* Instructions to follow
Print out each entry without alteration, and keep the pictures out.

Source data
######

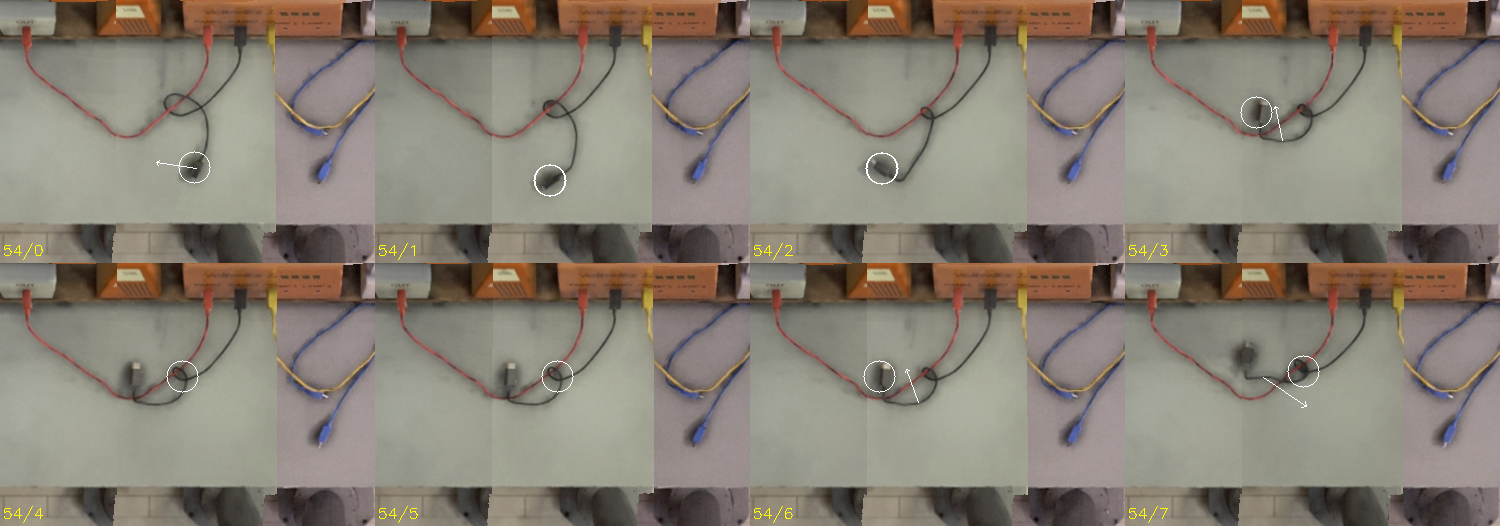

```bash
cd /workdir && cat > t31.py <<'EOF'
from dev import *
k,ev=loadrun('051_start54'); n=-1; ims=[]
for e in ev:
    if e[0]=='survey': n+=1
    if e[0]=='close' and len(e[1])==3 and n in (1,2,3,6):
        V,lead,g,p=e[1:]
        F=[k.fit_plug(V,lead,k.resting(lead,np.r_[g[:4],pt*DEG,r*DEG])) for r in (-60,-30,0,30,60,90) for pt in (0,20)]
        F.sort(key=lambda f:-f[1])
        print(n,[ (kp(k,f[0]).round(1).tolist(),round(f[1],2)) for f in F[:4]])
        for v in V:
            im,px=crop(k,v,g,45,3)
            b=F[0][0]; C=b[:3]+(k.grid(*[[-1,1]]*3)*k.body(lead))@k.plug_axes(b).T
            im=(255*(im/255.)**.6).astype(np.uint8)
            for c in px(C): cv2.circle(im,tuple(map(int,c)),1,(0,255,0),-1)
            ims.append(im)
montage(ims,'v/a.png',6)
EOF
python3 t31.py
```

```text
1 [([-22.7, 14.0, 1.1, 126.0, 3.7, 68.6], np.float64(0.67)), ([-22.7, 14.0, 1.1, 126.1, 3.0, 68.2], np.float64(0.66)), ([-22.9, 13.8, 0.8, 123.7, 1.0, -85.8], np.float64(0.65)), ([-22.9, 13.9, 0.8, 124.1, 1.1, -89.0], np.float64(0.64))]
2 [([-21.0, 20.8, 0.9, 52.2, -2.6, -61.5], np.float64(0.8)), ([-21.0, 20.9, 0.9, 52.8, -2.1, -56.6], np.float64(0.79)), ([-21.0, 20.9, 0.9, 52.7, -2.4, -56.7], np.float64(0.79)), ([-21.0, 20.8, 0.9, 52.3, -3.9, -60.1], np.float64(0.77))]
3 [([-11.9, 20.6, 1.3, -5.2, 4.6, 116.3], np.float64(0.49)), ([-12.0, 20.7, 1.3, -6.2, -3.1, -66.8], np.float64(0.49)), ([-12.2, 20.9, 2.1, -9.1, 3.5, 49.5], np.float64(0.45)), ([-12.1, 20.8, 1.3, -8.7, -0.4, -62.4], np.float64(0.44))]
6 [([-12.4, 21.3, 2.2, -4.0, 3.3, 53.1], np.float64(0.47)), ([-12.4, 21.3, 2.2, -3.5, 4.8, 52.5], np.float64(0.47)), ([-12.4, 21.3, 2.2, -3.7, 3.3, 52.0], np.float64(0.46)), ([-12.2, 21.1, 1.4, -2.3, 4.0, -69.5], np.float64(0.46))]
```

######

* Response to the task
```bash
cd /workdir && cat > t31.py <<'EOF'
from dev import *
k,ev=loadrun('051_start54'); n=-1; ims=[]
for e in ev:
    if e[0]=='survey': n+=1
    if e[0]=='close' and len(e[1])==3 and n in (1,2,3,6):
        V,lead,g,p=e[1:]
        F=[k.fit_plug(V,lead,k.resting(lead,np.r_[g[:4],pt*DEG,r*DEG])) for r in (-60,-30,0,30,60,90) for pt in (0,20)]
        F.sort(key=lambda f:-f[1])
        print(n,[ (kp(k,f[0]).round(1).tolist(),round(f[1],2)) for f in F[:4]])
        for v in V:
            im,px=crop(k,v,g,45,3)
            b=F[0][0]; C=b[:3]+(k.grid(*[[-1,1]]*3)*k.body(lead))@k.plug_axes(b).T
            im=(255*(im/255.)**.6).astype(np.uint8)
            for c in px(C): cv2.circle(im,tuple(map(int,c)),1,(0,255,0),-1)
            ims.append(im)
montage(ims,'v/a.png',6)
EOF
python3 t31.py
```

```text
1 [([-22.7, 14.0, 1.1, 126.0, 3.7, 68.6], np.float64(0.67)), ([-22.7, 14.0, 1.1, 126.1, 3.0, 68.2], np.float64(0.66)), ([-22.9, 13.8, 0.8, 123.7, 1.0, -85.8], np.float64(0.65)), ([-22.9, 13.9, 0.8, 124.1, 1.1, -89.0], np.float64(0.64))]
2 [([-21.0, 20.8, 0.9, 52.2, -2.6, -61.5], np.float64(0.8)), ([-21.0, 20.9, 0.9, 52.8, -2.1, -56.6], np.float64(0.79)), ([-21.0, 20.9, 0.9, 52.7, -2.4, -56.7], np.float64(0.79)), ([-21.0, 20.8, 0.9, 52.3, -3.9, -60.1], np.float64(0.77))]
3 [([-11.9, 20.6, 1.3, -5.2, 4.6, 116.3], np.float64(0.49)), ([-12.0, 20.7, 1.3, -6.2, -3.1, -66.8], np.float64(0.49)), ([-12.2, 20.9, 2.1, -9.1, 3.5, 49.5], np.float64(0.45)), ([-12.1, 20.8, 1.3, -8.7, -0.4, -62.4], np.float64(0.44))]
6 [([-12.4, 21.3, 2.2, -4.0, 3.3, 53.1], np.float64(0.47)), ([-12.4, 21.3, 2.2, -3.5, 4.8, 52.5], np.float64(0.47)), ([-12.4, 21.3, 2.2, -3.7, 3.3, 52.0], np.float64(0.46)), ([-12.2, 21.1, 1.4, -2.3, 4.0, -69.5], np.float64(0.46))]
```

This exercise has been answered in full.